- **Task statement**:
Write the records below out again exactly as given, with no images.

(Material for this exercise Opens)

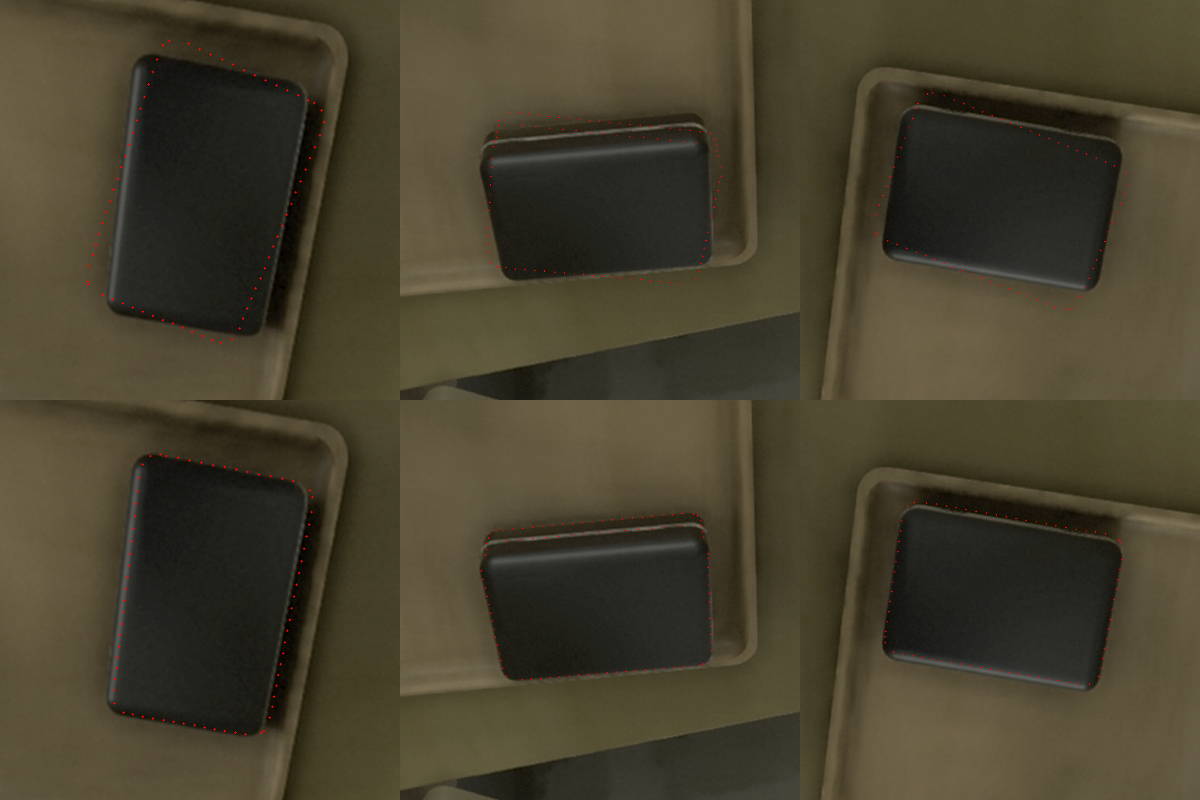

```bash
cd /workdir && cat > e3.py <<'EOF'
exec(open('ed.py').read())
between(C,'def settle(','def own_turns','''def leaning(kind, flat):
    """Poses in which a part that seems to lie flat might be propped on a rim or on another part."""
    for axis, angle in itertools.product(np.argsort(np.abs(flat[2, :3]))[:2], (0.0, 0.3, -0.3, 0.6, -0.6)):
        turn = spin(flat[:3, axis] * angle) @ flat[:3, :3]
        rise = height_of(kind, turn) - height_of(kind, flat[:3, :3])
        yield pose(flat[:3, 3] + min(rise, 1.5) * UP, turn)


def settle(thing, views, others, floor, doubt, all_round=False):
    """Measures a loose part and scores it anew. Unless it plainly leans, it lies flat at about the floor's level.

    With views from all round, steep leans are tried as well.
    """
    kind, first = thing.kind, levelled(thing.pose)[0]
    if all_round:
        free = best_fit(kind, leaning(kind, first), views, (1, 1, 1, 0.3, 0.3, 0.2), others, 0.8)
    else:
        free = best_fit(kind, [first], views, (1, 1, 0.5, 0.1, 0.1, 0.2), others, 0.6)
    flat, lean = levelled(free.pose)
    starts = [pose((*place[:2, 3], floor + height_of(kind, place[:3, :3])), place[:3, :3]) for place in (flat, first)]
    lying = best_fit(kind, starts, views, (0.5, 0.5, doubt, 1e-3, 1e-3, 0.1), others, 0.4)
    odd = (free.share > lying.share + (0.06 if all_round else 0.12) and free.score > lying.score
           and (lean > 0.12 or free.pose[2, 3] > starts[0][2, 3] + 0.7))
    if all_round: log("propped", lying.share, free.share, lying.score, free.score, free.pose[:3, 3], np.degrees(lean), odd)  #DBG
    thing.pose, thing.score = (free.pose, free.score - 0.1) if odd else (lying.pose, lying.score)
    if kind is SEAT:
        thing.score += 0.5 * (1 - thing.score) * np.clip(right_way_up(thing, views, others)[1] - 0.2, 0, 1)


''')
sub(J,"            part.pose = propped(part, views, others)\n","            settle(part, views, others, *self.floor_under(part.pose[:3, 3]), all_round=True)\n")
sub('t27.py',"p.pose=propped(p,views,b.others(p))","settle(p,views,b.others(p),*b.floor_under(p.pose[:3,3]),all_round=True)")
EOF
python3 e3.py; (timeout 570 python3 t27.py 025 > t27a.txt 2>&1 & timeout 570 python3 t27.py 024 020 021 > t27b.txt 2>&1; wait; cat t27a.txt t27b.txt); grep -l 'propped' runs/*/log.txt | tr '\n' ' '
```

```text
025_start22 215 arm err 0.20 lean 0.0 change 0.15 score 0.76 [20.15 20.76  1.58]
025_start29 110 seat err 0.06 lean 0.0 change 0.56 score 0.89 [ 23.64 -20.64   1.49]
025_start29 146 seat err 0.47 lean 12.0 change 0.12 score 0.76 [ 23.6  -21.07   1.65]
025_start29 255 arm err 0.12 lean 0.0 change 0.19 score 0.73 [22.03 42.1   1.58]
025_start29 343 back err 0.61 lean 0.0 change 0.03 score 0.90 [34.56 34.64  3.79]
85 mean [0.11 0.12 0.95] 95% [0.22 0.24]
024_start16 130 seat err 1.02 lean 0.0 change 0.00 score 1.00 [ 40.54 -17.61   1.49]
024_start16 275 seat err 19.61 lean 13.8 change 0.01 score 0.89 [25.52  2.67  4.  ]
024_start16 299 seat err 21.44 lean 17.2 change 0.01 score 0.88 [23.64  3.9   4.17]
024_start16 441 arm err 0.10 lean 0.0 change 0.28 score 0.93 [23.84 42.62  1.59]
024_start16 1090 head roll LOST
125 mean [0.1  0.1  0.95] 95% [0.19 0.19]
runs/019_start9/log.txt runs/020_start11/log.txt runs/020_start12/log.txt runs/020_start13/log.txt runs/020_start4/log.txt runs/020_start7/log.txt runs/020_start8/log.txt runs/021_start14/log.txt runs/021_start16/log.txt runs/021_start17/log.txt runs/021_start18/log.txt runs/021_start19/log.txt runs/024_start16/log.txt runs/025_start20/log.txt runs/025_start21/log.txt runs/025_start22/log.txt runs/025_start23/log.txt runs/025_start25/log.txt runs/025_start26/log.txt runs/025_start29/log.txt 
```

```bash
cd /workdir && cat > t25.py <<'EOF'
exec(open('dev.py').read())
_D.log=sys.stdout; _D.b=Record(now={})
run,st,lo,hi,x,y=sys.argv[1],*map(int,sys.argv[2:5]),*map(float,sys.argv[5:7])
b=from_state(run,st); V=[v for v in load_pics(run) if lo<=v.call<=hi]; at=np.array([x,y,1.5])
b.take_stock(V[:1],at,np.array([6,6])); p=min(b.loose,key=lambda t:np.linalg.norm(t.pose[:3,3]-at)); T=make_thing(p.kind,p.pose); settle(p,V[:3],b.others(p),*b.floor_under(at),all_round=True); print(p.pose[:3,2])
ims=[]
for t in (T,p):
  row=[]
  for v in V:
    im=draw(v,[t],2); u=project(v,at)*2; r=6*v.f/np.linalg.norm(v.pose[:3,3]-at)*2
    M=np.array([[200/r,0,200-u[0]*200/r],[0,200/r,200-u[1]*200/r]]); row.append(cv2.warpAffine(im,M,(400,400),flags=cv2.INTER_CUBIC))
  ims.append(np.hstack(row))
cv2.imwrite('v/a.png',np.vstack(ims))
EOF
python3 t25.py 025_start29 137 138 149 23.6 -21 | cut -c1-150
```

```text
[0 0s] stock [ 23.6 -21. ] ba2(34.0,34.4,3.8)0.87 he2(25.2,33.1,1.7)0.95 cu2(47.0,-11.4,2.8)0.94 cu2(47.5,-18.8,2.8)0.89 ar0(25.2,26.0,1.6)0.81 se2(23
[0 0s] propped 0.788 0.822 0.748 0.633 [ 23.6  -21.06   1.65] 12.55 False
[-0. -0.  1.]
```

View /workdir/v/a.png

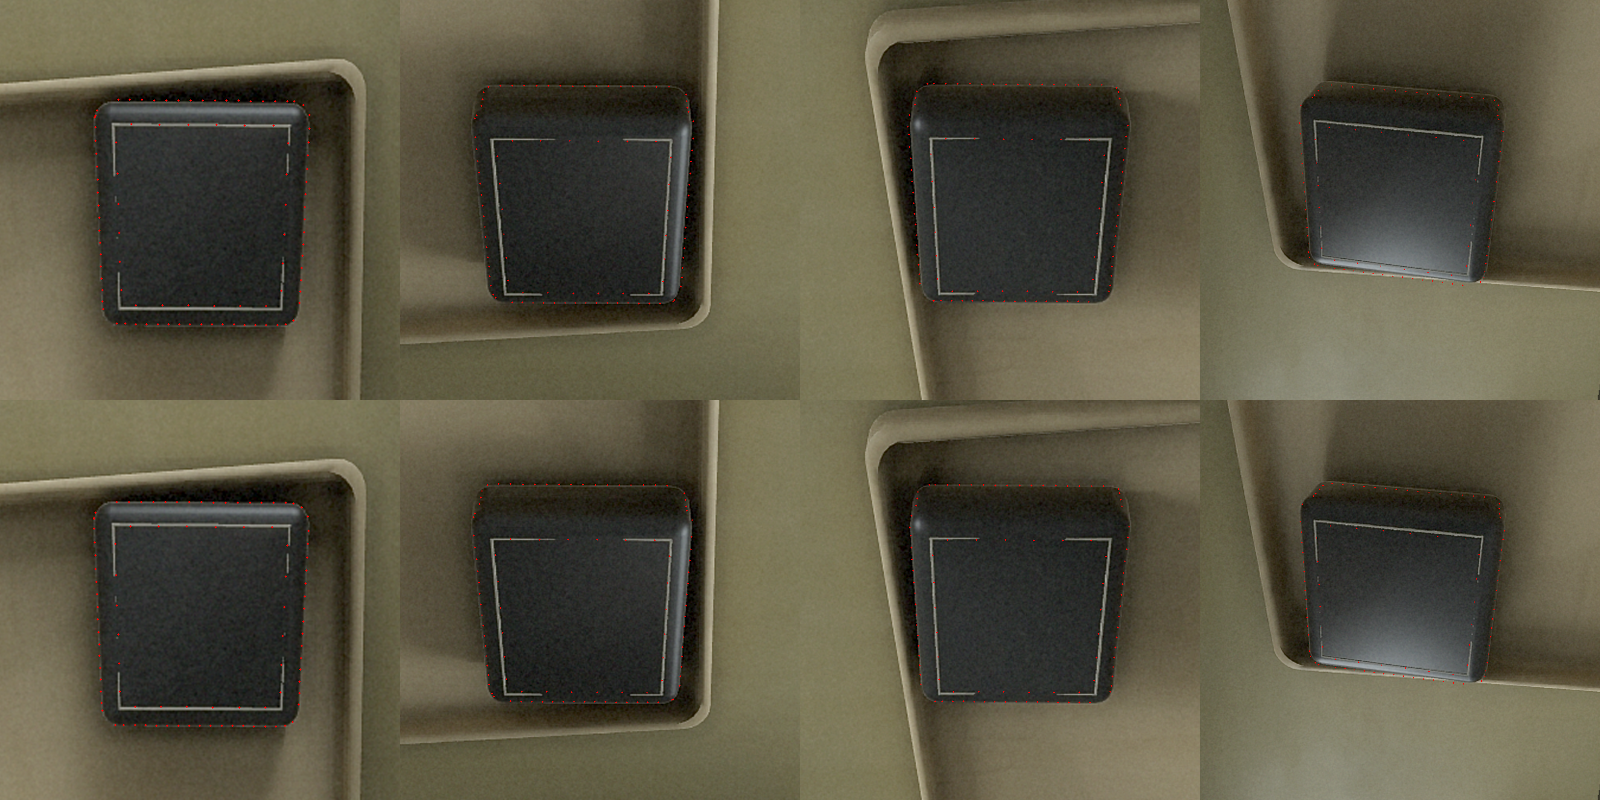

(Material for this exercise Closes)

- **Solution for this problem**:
```bash
cd /workdir && cat > e3.py <<'EOF'
exec(open('ed.py').read())
between(C,'def settle(','def own_turns','''def leaning(kind, flat):
    """Poses in which a part that seems to lie flat might be propped on a rim or on another part."""
    for axis, angle in itertools.product(np.argsort(np.abs(flat[2, :3]))[:2], (0.0, 0.3, -0.3, 0.6, -0.6)):
        turn = spin(flat[:3, axis] * angle) @ flat[:3, :3]
        rise = height_of(kind, turn) - height_of(kind, flat[:3, :3])
        yield pose(flat[:3, 3] + min(rise, 1.5) * UP, turn)


def settle(thing, views, others, floor, doubt, all_round=False):
    """Measures a loose part and scores it anew. Unless it plainly leans, it lies flat at about the floor's level.

    With views from all round, steep leans are tried as well.
    """
    kind, first = thing.kind, levelled(thing.pose)[0]
    if all_round:
        free = best_fit(kind, leaning(kind, first), views, (1, 1, 1, 0.3, 0.3, 0.2), others, 0.8)
    else:
        free = best_fit(kind, [first], views, (1, 1, 0.5, 0.1, 0.1, 0.2), others, 0.6)
    flat, lean = levelled(free.pose)
    starts = [pose((*place[:2, 3], floor + height_of(kind, place[:3, :3])), place[:3, :3]) for place in (flat, first)]
    lying = best_fit(kind, starts, views, (0.5, 0.5, doubt, 1e-3, 1e-3, 0.1), others, 0.4)
    odd = (free.share > lying.share + (0.06 if all_round else 0.12) and free.score > lying.score
           and (lean > 0.12 or free.pose[2, 3] > starts[0][2, 3] + 0.7))
    if all_round: log("propped", lying.share, free.share, lying.score, free.score, free.pose[:3, 3], np.degrees(lean), odd)  #DBG
    thing.pose, thing.score = (free.pose, free.score - 0.1) if odd else (lying.pose, lying.score)
    if kind is SEAT:
        thing.score += 0.5 * (1 - thing.score) * np.clip(right_way_up(thing, views, others)[1] - 0.2, 0, 1)


''')
sub(J,"            part.pose = propped(part, views, others)\n","            settle(part, views, others, *self.floor_under(part.pose[:3, 3]), all_round=True)\n")
sub('t27.py',"p.pose=propped(p,views,b.others(p))","settle(p,views,b.others(p),*b.floor_under(p.pose[:3,3]),all_round=True)")
EOF
python3 e3.py; (timeout 570 python3 t27.py 025 > t27a.txt 2>&1 & timeout 570 python3 t27.py 024 020 021 > t27b.txt 2>&1; wait; cat t27a.txt t27b.txt); grep -l 'propped' runs/*/log.txt | tr '\n' ' '
```

```text
025_start22 215 arm err 0.20 lean 0.0 change 0.15 score 0.76 [20.15 20.76  1.58]
025_start29 110 seat err 0.06 lean 0.0 change 0.56 score 0.89 [ 23.64 -20.64   1.49]
025_start29 146 seat err 0.47 lean 12.0 change 0.12 score 0.76 [ 23.6  -21.07   1.65]
025_start29 255 arm err 0.12 lean 0.0 change 0.19 score 0.73 [22.03 42.1   1.58]
025_start29 343 back err 0.61 lean 0.0 change 0.03 score 0.90 [34.56 34.64  3.79]
85 mean [0.11 0.12 0.95] 95% [0.22 0.24]
024_start16 130 seat err 1.02 lean 0.0 change 0.00 score 1.00 [ 40.54 -17.61   1.49]
024_start16 275 seat err 19.61 lean 13.8 change 0.01 score 0.89 [25.52  2.67  4.  ]
024_start16 299 seat err 21.44 lean 17.2 change 0.01 score 0.88 [23.64  3.9   4.17]
024_start16 441 arm err 0.10 lean 0.0 change 0.28 score 0.93 [23.84 42.62  1.59]
024_start16 1090 head roll LOST
125 mean [0.1  0.1  0.95] 95% [0.19 0.19]
runs/019_start9/log.txt runs/020_start11/log.txt runs/020_start12/log.txt runs/020_start13/log.txt runs/020_start4/log.txt runs/020_start7/log.txt runs/020_start8/log.txt runs/021_start14/log.txt runs/021_start16/log.txt runs/021_start17/log.txt runs/021_start18/log.txt runs/021_start19/log.txt runs/024_start16/log.txt runs/025_start20/log.txt runs/025_start21/log.txt runs/025_start22/log.txt runs/025_start23/log.txt runs/025_start25/log.txt runs/025_start26/log.txt runs/025_start29/log.txt 
```

```bash
cd /workdir && cat > t25.py <<'EOF'
exec(open('dev.py').read())
_D.log=sys.stdout; _D.b=Record(now={})
run,st,lo,hi,x,y=sys.argv[1],*map(int,sys.argv[2:5]),*map(float,sys.argv[5:7])
b=from_state(run,st); V=[v for v in load_pics(run) if lo<=v.call<=hi]; at=np.array([x,y,1.5])
b.take_stock(V[:1],at,np.array([6,6])); p=min(b.loose,key=lambda t:np.linalg.norm(t.pose[:3,3]-at)); T=make_thing(p.kind,p.pose); settle(p,V[:3],b.others(p),*b.floor_under(at),all_round=True); print(p.pose[:3,2])
ims=[]
for t in (T,p):
  row=[]
  for v in V:
    im=draw(v,[t],2); u=project(v,at)*2; r=6*v.f/np.linalg.norm(v.pose[:3,3]-at)*2
    M=np.array([[200/r,0,200-u[0]*200/r],[0,200/r,200-u[1]*200/r]]); row.append(cv2.warpAffine(im,M,(400,400),flags=cv2.INTER_CUBIC))
  ims.append(np.hstack(row))
cv2.imwrite('v/a.png',np.vstack(ims))
EOF
python3 t25.py 025_start29 137 138 149 23.6 -21 | cut -c1-150
```

```text
[0 0s] stock [ 23.6 -21. ] ba2(34.0,34.4,3.8)0.87 he2(25.2,33.1,1.7)0.95 cu2(47.0,-11.4,2.8)0.94 cu2(47.5,-18.8,2.8)0.89 ar0(25.2,26.0,1.6)0.81 se2(23
[0 0s] propped 0.788 0.822 0.748 0.633 [ 23.6  -21.06   1.65] 12.55 False
[-0. -0.  1.]
```

View /workdir/v/a.png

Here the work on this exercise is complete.